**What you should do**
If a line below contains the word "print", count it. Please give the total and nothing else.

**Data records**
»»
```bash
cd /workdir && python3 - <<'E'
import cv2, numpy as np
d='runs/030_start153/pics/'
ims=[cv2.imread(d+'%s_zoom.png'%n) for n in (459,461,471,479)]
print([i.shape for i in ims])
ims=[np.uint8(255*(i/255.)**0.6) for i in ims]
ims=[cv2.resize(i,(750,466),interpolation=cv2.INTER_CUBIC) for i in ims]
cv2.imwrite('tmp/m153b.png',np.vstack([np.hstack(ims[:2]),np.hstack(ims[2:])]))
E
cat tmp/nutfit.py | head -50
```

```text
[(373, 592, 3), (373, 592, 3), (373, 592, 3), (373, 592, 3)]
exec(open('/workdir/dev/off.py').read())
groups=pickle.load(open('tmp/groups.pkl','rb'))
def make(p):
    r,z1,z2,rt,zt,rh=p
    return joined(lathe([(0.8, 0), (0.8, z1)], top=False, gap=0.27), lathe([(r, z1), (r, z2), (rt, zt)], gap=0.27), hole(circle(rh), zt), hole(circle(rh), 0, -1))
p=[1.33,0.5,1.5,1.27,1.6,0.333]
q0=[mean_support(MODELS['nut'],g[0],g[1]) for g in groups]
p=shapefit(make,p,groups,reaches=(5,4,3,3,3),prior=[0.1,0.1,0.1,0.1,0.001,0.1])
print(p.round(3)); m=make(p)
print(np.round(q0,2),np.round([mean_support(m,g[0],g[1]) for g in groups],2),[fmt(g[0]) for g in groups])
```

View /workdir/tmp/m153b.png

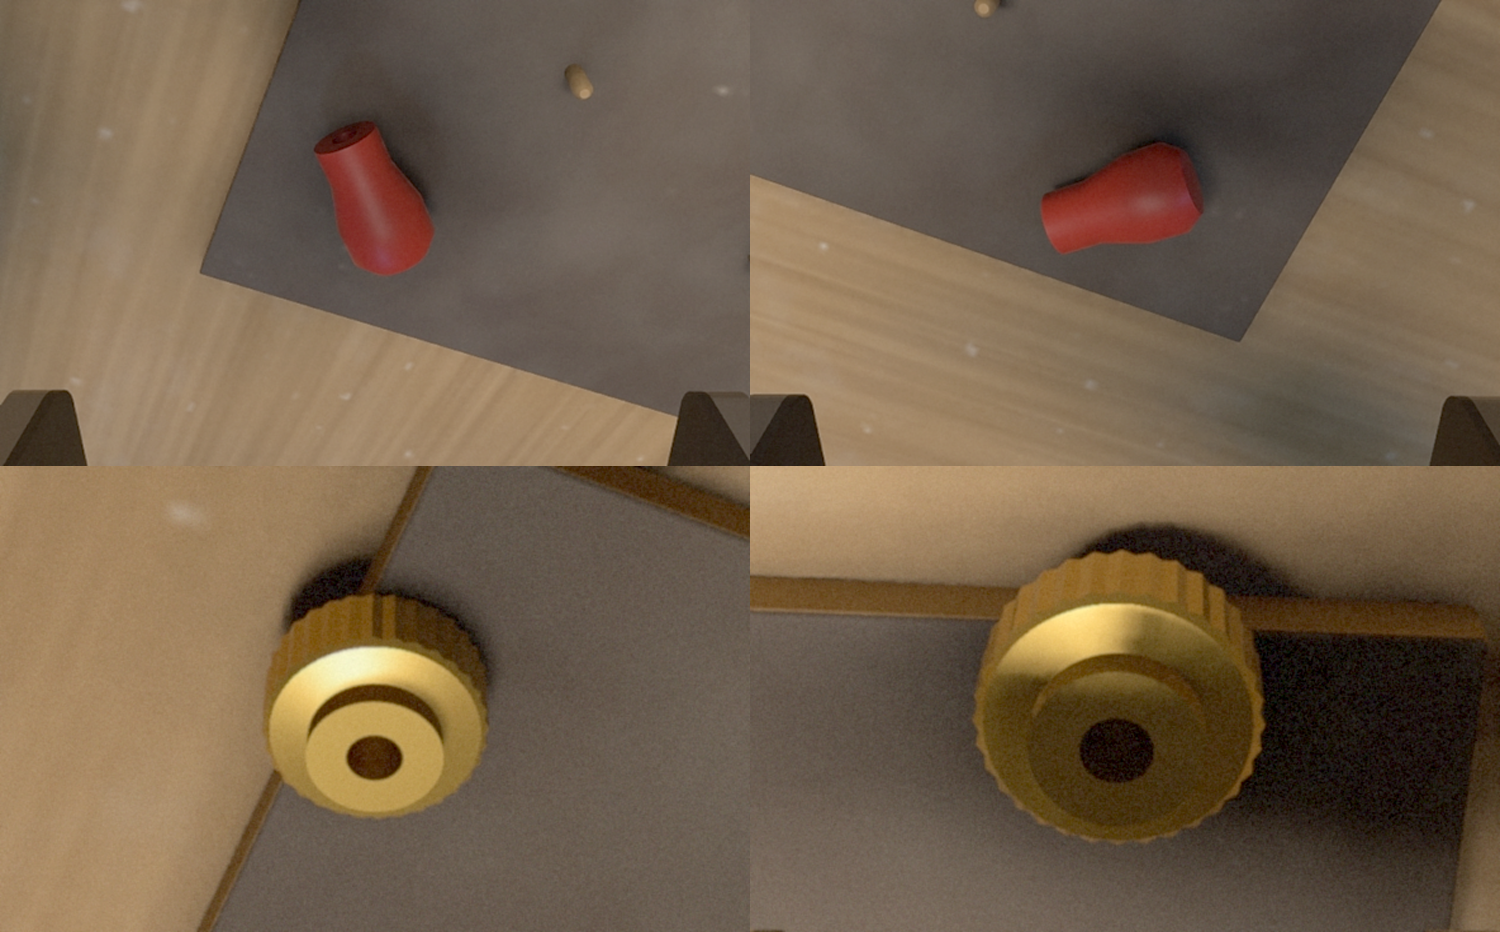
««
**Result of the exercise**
3